“You will not make any valid points by non sequiter analogies that, other than the fact that they involve harm to a person, have nothing to do with the situation at hand. This will never, ever, ever, work. Stop it.”
The higher up you get on that horse, the more adorable you become. Maybe it’s the view up the nostrils that I find so maddeningly appealing.
Okay. You go to a store. You buy a cubic zirconium. When you get it home, have it appraised, and it’s a cubic zirconium, do you sue the store from which you bought it for selling you a cubic zirconium when you would have preferred a diamond? No. Because you did not BUY a diamond. You bought a cubic zirconium.

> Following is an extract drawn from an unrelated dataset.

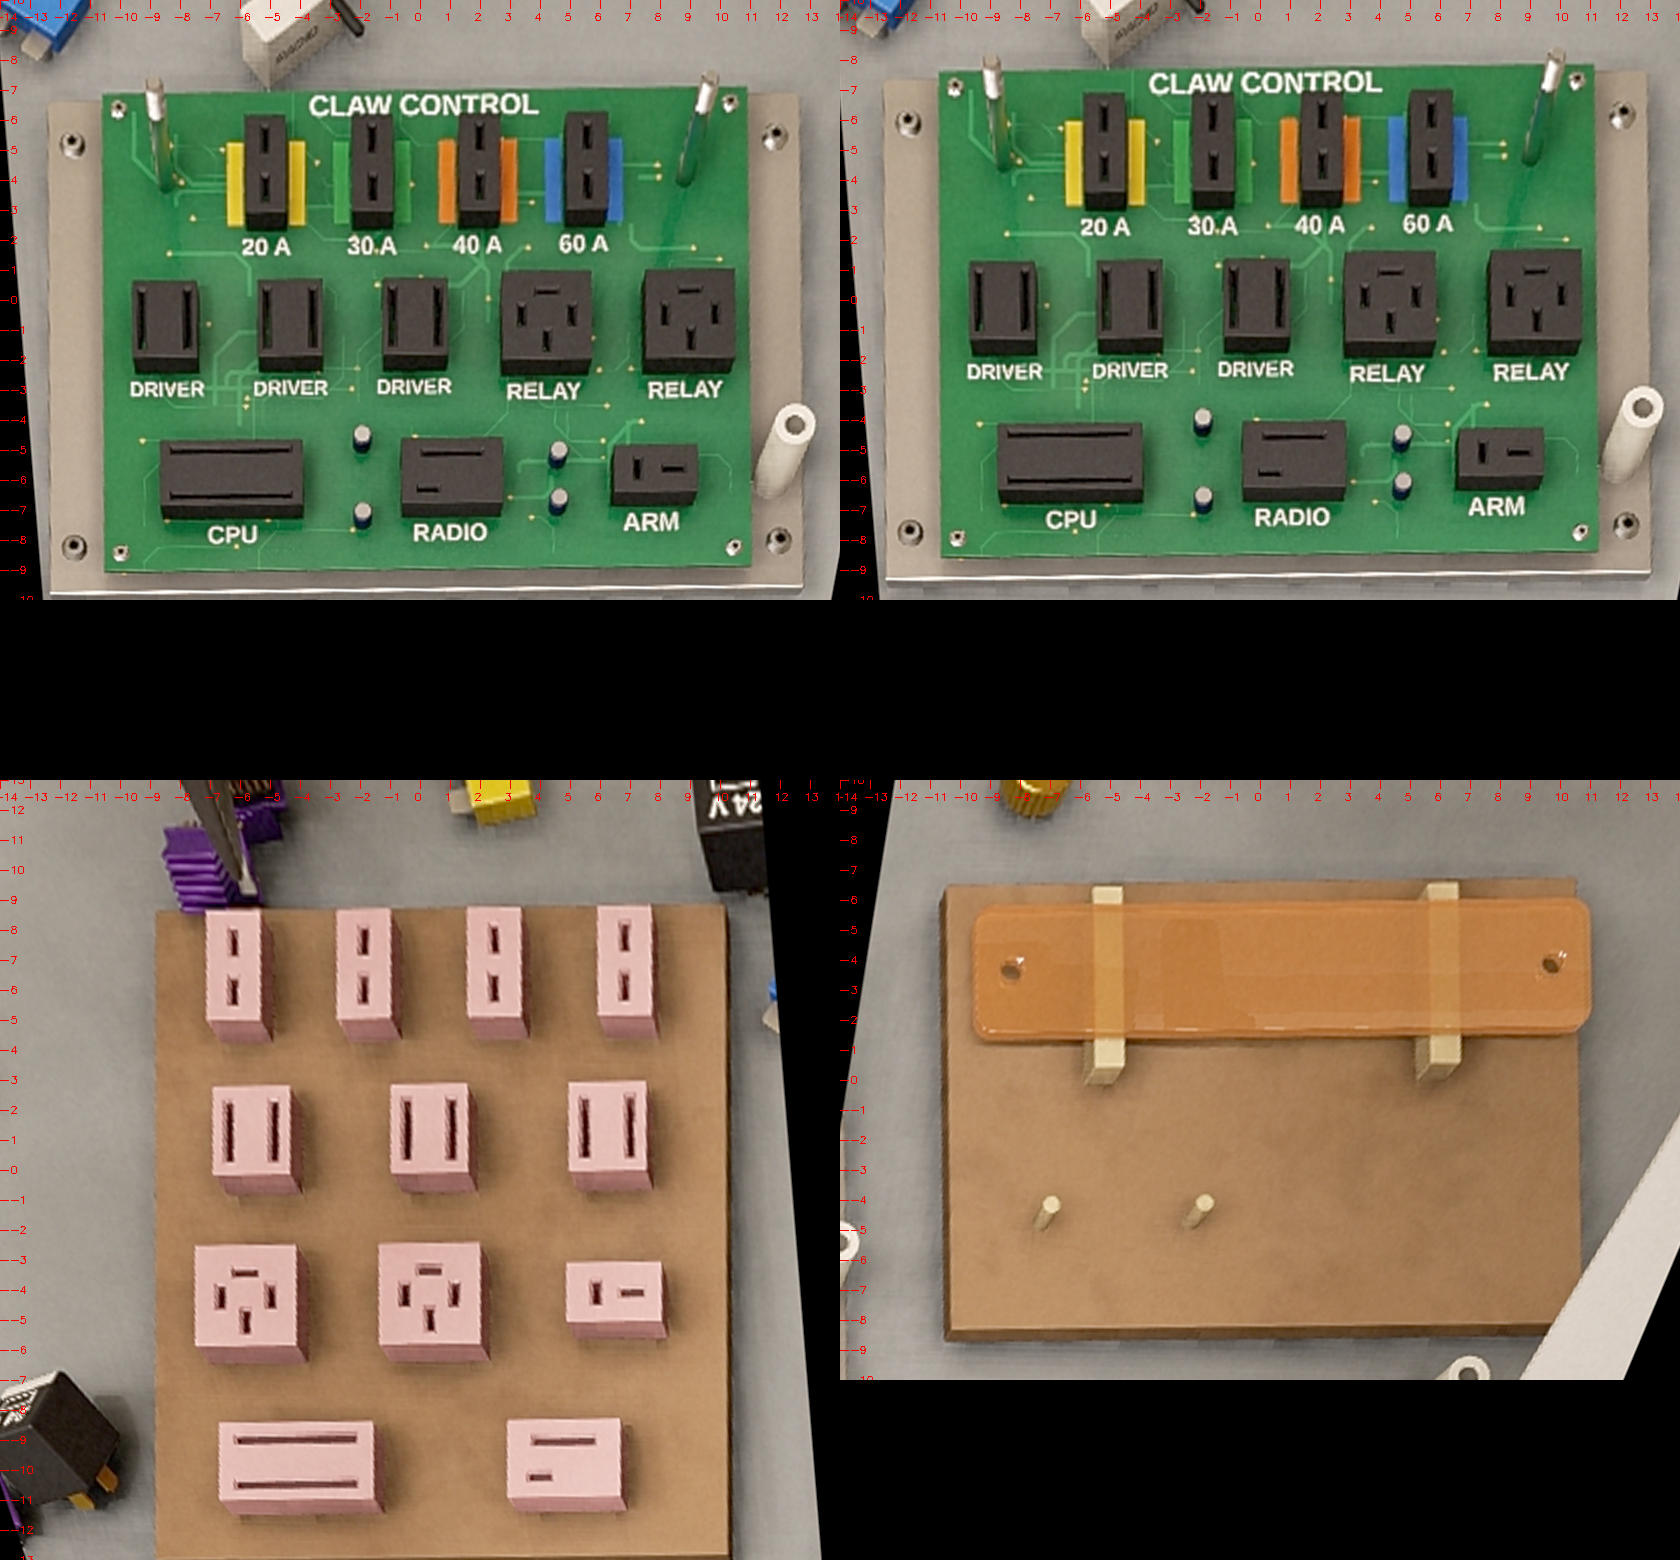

McDonald’s (or Taco Bell or Long John Silver’s or Wendy’s or…) has never claimed to be a purveyor of healthy foodstuffs. They do offer salads, should you require a lower-fat alternative to their usual fare. It’s not as tasty as a 20-piece McNuggets with extra hot mustard sauce and a Gawddamn Big Fries, but it is food and it is fast and McDonald’s has it.
I don’t recall any point in time at which McDonald’s has tried to pretend that they do NOT deep-fry their fried foods, or that their sauces are in the same GALAXY as low-fat…except on specific foods (a couple of which have been mentioned in this thread).
There are places where lower-fat alternatives to fast food can be had, should fast food be necessary…one of which is the grocery store.
It’s pretty much a given that deep fried foods are very fattening, and has been for many years. I have no cite, but I can’t imagine anyone leaping to the conclusion that “fried in fat = less fat.”
Therefore, if one eats a deep-fried food at a place which is known to serve food that is high in fat, one cannot claim that one unknowingly partook in foods that were high in fat.
As the Franchise Wars have yet to take place, and McDonald’s does not have control over the nation’s take-out food supply, I think it can be assumed with some measure of assurance that this man knowingly and deliberately ate excessively of foods which were bad for him, even though an alternative was available to him.
I don’t think there’s any way a reasonable person could expect that the store in question be held responsible for his subsequent debilitation.